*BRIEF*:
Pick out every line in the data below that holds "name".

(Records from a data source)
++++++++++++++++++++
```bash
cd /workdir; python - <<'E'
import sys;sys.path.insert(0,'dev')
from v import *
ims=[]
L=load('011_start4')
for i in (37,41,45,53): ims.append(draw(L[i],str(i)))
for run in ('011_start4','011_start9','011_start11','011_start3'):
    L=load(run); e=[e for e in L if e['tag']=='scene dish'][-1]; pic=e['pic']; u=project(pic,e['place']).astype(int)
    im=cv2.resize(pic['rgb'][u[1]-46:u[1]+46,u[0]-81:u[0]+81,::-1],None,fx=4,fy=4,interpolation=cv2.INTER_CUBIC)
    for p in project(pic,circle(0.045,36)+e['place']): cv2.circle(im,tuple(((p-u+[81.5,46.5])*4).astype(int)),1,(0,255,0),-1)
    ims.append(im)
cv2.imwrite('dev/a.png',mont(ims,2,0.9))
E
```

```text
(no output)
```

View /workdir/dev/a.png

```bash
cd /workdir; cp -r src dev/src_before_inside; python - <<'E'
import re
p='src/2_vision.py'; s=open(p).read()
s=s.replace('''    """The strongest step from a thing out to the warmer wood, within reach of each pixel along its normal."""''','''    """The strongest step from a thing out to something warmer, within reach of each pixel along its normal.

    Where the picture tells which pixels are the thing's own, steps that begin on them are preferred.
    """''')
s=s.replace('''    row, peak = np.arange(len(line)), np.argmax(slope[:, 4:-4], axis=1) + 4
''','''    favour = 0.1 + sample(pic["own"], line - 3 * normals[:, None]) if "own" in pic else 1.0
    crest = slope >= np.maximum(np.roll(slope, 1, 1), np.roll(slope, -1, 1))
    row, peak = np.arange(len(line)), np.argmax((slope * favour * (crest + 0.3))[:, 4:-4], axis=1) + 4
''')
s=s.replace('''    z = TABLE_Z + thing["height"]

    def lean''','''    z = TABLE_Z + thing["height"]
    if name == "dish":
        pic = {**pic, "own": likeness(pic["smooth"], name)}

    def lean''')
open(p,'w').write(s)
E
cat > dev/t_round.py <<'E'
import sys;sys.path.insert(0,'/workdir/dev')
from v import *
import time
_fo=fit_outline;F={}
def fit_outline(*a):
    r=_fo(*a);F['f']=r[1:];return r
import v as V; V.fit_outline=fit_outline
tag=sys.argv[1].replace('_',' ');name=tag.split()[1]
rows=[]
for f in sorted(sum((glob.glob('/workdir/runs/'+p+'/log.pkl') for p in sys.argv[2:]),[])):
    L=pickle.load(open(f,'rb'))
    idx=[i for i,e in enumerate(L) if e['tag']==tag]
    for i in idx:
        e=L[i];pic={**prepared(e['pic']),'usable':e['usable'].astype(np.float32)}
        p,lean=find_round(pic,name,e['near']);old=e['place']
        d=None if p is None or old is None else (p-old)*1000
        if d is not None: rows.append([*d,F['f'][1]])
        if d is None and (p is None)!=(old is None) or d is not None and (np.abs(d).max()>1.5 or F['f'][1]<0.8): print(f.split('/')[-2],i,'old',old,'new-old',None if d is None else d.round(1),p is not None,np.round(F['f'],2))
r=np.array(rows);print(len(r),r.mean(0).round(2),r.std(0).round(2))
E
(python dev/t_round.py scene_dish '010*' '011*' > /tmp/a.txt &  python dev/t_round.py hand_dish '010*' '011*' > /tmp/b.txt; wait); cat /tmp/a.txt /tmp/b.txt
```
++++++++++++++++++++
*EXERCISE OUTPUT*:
    if name == "dish":
        pic = {**pic, "own": likeness(pic["smooth"], name)}
tag=sys.argv[1].replace('_',' ');name=tag.split()[1]
        p,lean=find_round(pic,name,e['near']);old=e['place']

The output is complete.